Is it Time to Tone Down the Wokeness, Especially about the Past?

The wokeness stories that are not made up are what I was complaining about.

I liken it to complaining about the mouse in the room while ignoring the rampaging elephant.

Where did you get that idea?

Honestly, the mere use of the word “woke” these days unfortunately says quite a bit, at least to me…

Has anyone here actually talked to a person who voted for trump and asked them why?

THe answers I get are:

  1. the economy
  2. the border
  3. wokeness

Whether or not these issues are real or true is less relevant. But those of you saying ‘wokeness’ was a minor issue…I don’t think you’ve actually talked to enough Trump voters.

When the Affordable Care Act was in the making (Late-2000’s - Obama), there were endless surveys gauging people’s opinions.

ALL the opinion polls about “Obamacare” skewed strongly negative. ALL the opinion polls about the actual components of the ACA skewed strongly positive.

[Worth noting that the ACA is hugely popular today.]

What does that tell us?

  1. Right-wing propaganda is a powerful thing, and

  2. People can’t be bothered with reading and understanding pretty simple information.

[“A vibecession is a period of widespread pessimism about the economy regardless of the actual economic situation.”]

IMHO, Trump supporters voted based on the propaganda they heard, in far greater numbers than those who voted for Trump based on the factual (and preferably quantitative) information that they sought out.

It isn’t what they tell outsiders that is the problem, since they have been taught that winning is the only thing that matters, truth be damned. Look at their rallies, go to their websites, see what they actually say and think when they feel safe enough to spew the hatred.

This is an important point.

Have you asked them what they mean by ‘wokeness’?

Cause what I get from them is either get a lot of crickets or a uselessly vague hand-wavy explanation. Seems to be the classic fear of the ‘other’ (by race, gender, sexual orientation or whatever) now with new convenient label (:tm:) that they don’t have to properly explain.

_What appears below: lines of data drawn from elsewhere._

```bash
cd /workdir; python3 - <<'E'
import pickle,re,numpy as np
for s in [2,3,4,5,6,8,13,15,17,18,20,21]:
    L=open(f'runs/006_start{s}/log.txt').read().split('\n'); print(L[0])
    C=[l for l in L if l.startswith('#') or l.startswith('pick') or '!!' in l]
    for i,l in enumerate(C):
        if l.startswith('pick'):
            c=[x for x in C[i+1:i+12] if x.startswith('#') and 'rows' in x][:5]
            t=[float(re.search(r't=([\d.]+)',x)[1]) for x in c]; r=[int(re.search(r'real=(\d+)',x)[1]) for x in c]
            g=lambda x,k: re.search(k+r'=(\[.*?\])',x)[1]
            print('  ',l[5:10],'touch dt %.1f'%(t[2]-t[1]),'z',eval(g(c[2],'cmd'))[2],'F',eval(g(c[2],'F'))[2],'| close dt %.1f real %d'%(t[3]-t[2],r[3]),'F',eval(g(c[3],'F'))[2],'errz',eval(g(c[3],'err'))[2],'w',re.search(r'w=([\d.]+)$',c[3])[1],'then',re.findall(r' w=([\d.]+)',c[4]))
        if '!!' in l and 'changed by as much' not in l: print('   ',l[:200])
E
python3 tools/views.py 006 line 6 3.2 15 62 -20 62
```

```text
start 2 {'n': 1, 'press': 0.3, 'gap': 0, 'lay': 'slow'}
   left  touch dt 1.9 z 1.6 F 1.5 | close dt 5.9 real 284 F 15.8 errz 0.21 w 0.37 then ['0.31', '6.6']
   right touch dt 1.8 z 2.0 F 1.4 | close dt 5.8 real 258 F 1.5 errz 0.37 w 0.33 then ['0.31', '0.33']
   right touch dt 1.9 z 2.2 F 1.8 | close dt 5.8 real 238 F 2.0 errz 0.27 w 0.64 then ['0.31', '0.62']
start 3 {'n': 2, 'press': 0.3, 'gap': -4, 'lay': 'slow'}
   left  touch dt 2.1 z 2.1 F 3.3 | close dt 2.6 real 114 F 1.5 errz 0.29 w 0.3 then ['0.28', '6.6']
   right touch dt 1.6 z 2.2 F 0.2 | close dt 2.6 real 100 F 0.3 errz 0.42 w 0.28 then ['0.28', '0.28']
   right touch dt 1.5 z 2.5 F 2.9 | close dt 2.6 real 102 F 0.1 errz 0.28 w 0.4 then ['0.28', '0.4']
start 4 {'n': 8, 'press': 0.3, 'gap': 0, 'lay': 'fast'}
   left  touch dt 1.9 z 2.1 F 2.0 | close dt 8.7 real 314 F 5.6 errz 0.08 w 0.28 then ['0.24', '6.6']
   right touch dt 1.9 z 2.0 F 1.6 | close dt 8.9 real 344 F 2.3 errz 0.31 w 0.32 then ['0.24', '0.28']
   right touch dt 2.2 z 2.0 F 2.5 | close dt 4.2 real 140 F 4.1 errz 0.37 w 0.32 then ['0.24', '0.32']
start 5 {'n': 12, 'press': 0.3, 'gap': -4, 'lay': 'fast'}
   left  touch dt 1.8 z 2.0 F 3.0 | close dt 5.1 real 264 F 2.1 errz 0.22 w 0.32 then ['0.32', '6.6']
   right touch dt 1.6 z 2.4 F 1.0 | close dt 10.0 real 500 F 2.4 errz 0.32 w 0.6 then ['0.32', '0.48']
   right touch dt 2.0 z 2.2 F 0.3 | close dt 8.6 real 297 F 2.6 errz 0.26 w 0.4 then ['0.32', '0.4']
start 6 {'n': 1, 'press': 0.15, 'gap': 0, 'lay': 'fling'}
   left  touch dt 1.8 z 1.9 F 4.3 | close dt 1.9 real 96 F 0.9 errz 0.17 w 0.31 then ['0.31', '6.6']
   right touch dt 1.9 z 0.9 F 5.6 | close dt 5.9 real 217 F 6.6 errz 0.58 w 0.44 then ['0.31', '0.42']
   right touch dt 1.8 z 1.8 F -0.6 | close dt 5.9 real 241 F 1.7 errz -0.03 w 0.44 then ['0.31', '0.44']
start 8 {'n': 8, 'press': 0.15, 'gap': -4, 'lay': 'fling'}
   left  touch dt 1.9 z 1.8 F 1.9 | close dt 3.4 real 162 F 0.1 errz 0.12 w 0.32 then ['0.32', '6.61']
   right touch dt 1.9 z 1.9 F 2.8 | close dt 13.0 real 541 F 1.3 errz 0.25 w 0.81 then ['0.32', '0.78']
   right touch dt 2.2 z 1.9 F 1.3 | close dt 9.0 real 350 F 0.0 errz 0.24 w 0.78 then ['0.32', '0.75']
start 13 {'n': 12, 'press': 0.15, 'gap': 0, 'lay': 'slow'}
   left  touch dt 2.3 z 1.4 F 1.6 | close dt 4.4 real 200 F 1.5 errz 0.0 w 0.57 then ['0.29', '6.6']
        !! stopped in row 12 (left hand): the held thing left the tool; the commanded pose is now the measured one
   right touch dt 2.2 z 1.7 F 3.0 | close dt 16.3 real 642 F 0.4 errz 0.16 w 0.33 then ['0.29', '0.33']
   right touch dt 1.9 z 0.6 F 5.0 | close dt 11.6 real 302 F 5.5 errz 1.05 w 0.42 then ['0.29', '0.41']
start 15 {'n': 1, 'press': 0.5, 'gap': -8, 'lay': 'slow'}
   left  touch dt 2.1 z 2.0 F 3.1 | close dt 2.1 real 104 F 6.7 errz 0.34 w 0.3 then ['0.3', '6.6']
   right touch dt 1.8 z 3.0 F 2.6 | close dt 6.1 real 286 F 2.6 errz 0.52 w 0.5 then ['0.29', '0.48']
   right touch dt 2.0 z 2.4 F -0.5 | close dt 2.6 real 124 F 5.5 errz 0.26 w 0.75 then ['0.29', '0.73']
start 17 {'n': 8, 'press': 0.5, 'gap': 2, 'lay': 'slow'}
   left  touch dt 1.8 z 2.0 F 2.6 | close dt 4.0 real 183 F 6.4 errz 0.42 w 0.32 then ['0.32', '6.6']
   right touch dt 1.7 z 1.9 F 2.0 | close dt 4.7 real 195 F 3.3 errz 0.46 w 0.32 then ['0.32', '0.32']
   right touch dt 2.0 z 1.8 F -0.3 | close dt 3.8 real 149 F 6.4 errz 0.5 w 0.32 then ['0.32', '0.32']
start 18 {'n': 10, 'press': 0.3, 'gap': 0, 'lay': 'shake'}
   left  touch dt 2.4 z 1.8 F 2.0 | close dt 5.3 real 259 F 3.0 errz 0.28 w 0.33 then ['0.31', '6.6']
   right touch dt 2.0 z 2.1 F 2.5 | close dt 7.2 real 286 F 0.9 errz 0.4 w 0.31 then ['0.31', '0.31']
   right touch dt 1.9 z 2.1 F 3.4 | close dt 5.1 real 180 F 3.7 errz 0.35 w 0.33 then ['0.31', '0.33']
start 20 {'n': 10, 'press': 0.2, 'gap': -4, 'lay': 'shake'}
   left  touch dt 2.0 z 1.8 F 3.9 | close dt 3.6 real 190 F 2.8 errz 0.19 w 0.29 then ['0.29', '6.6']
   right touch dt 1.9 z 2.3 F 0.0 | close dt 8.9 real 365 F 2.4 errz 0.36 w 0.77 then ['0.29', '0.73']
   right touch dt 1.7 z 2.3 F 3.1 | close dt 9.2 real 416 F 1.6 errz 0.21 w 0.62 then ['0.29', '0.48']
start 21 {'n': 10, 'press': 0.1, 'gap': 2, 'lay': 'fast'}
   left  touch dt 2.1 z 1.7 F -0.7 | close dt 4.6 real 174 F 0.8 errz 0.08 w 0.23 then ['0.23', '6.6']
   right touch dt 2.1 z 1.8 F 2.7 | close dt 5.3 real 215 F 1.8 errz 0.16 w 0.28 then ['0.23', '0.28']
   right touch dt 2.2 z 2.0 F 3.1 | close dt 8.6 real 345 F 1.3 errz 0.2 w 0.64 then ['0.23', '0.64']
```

And catering to the sort of person who hides their own bigotry behind a vague label is a non-starter, as far as I’m concerned. You’ll lose more votes than gain going that route, not to mention losing your soul.

What about believing what they tell you, instead of finding out what they tell each other when you aren’t around?

So…the gist of this thread is:

  1. Wokeness isn’t a thing.
  2. If it is, it’s trivial.
  3. Abandoning wokeness would cost a lot and gain nothing.

What about cutting off family members because they voted for Trump? Or telling others that they should cut off family members who voted for Trump? That’s not woke?

Way too reductive.

Nope, it isn’t…unless “woke” means “everything I don’t like, without getting into specifics that could tie me down”.

I firmly believe that the first is because of it having the name “Obama” in it. And that that is the only reason that Trump wants to do away with it, so he can come up with exactly the same plan but have it called Trumpcare.

No, Obamacare is way too generous to the hoi polloi. Plus, implementing an actual comprehensive health care program is work. He’ll replace it with nothing.

Whenever referring to Trump as “he” doing something, it should always be assumed that someone else does the actual labor and Trump takes the credit for it.

  1. It’s a thing. But it bears no resemblance to what the Right calls “woke.”
  2. It is trivial
  3. No one would notice. They would still call immigrants eating dogs a “woke” thing.

It’s the entire point. If “the border” isn’t a real issue, we can’t respond to it with real actions. If “wokeness” isn’t an actual problem, we can’t take actual actions to reduce it.

People are worried about the border because Haitians are eating their pets. What policy action will reduce Haitian pet consumption to a level where it doesn’t worry Trump voters?

There’s also an argument against giving your enemies any more ammunition than you have to as well.

I feel like wokeness wasn’t a primary driver of the election loss, but it was definitely around like a lingering fart in many people’s nostrils.

And the thing is, I think political correctness/wokeness (they’re basically the same thing) has been something that is good in principle, but can be taken to what seems to many to be absurd lengths by people with axes to grind or who are virtue-signaling to other people on the Left.

Part of the problem is that a lot of people assume that since one side has an agenda that they’re pushing as well as pretty tight control over what is said concerning that agenda, that the other side works that way as well. So when some professor of social justice studies in some New England all-women’s colelge gets in high dudgeon about Hop Sing in Bonanza, that other side assumes that it’s all part of this agenda that they’ve also assumed to be in place. In reality, there’s no such agenda, and that professor is basically a free agent with no actual connection to anything political. And the Democratic Party’s embrace of all this to one degree or another lends credence to this. Which is a mistake. They should draw clear boundaries about what is reasonable (preferred pronouns) and what is ridiculous (putting disclaimers at the beginning of Jackass reruns about how they are made with outdated and offensive social norms. I thought that was the point?)